Anggota KPU Maluku Tengah, Abdussmad Ningkeula yang dihubungi Ambon Ekspres via seluler, Minggu (21/8) mengatakan, jadwal, tahapan dan program ditetapkan oleh pihaknya tidak bergeser dari Peraturan KPU nomor 4/2016. Dimana pengumuman pendaftaran 14-20 September dan pendaftaran 21-23 September.

“Olehnya itu, pendaftaran tetap disesuaikan dengan jadwal yang telah ditetapkan dalam PKPU 4. Kita sesuaikan dengan tahapan, program dan jadwal yang ada. Kita hanya menindaklanjutinya dalam surat keputusan KPU,”jelas Ningkeula.

Sebelumnya, jelas dia, sesuai PKPU nomor 3/2016, pendaftaran dimulai 19-21 September. Tetapi, dengan perubahan menjadi PKPU 4/2016, jadwalnya pun diubah.

Sesuai PKPU tersebut, setelah pendaftaran calon, dilanjutkan dengan pengumuman dokumen syarat calon di laman KPU untuk mendapatkan tanggapan 23-29 September. Pemeriksaan kesehatan 21-27 September dan pengumunan hasilnya 27-28 September 2016.

Penelitian syarat pencalonan calon yang diajukan oleh partai politik dan gabungan parpol 21-23 September, dan penelitian syarat calon 23-29 September, pemberitahuan hasil penelitian 29-30 September.

Kemudian, perbaikan syarat pencalonan/syarat calon 29 September-5 Oktober. Dilanjutkan dengan penetapan pasangan calon 24 Oktober, pengundian dan pengumuman nomor urut 25 Oktober.

Sedangkan kampanye dimulai pada 28 Oktober 2016 hingga 11 Februari 2017. Kampanye media massa cetak/online 29 Januari-11 Februari 2017. Masa tenang dan pembersihan alat peraga 12-14 Februari.
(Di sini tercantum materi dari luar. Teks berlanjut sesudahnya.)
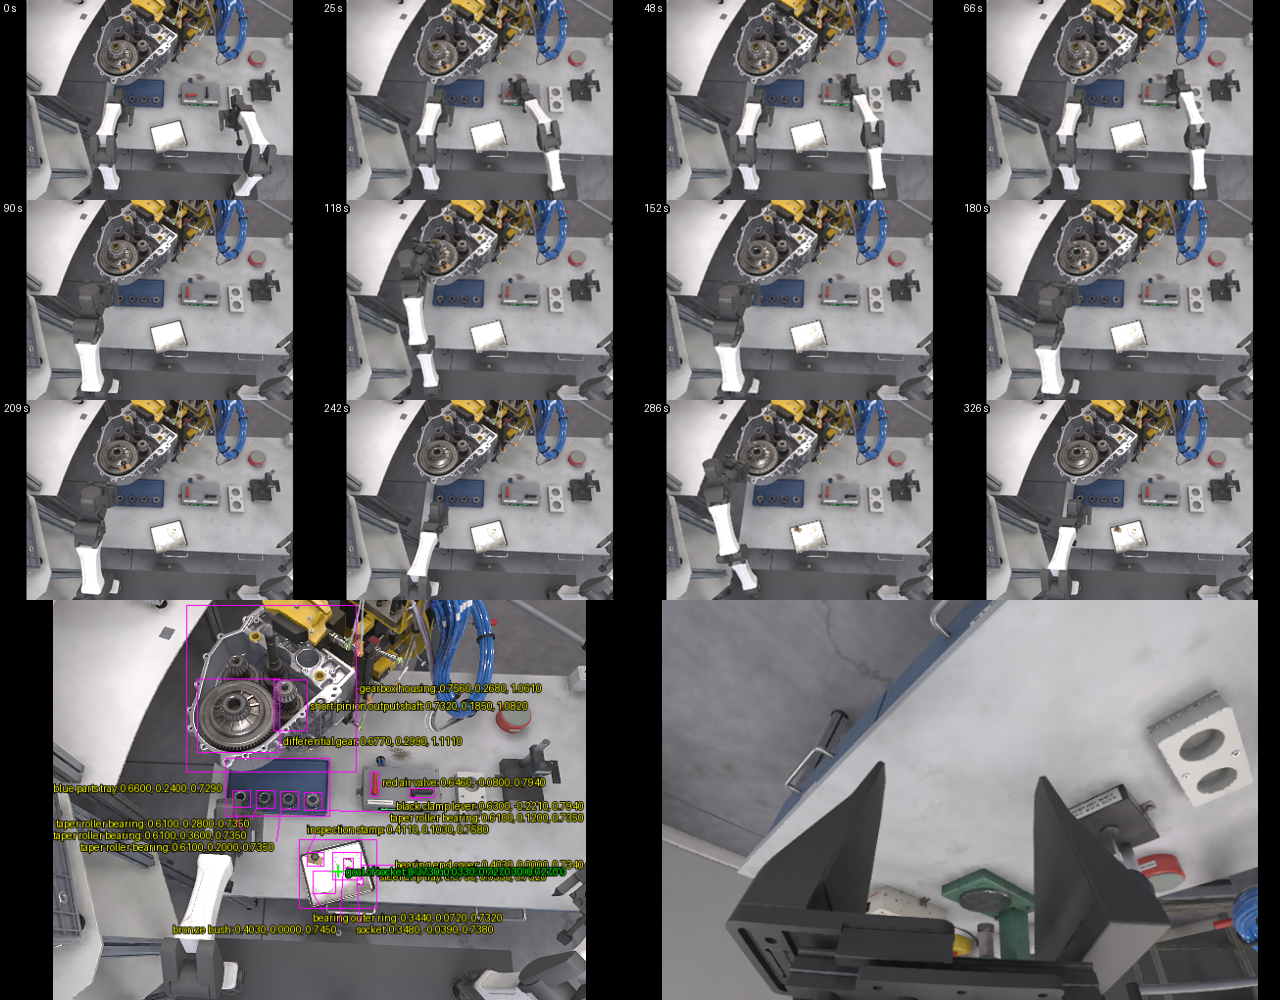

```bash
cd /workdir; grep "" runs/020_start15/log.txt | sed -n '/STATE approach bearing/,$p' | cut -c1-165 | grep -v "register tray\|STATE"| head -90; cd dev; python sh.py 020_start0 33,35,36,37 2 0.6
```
Kemudian, pemungutan dan penghitungan suara di TPS 15 Februari.

Dia melanjutkan, saat ini KPU Maluku Tengah masih melakukan verifikasi data dukungan bakal calon perseorangan. Pihaknya berusaha tahapan tersebut selesai pada 23 Agustus.

“Kami melakukan verifikasi administrasi data dukungan bakal calon independen. Sejatinya sudah selesai pada 21 Agustus. Tapi agak sulit, karena data dukungan tersebar di 18 kecamatan di seluruh Maluku Tengah,” paparnya.

Data dukungan persyaratan pasangan bakal calon independen, Isnain Solo dan Yakobus Soakalune yang diverifikasi KPU sebanyak 29.247. Jumlah ini sudah melebihi yang ditetapkan oleh KPU Malteng, yakni 25 lebih.

Sementara itu, komisioner KPU Maluku, Syamsul Rifan Kubangun mengatakan, perubahan PKPU tidak berpengaruh pada jadwal pemungutan dan penghitungan suara 15 Februari 2017. Hingga kemarin, kata dia, belum ada informasi dari KPU Pusat.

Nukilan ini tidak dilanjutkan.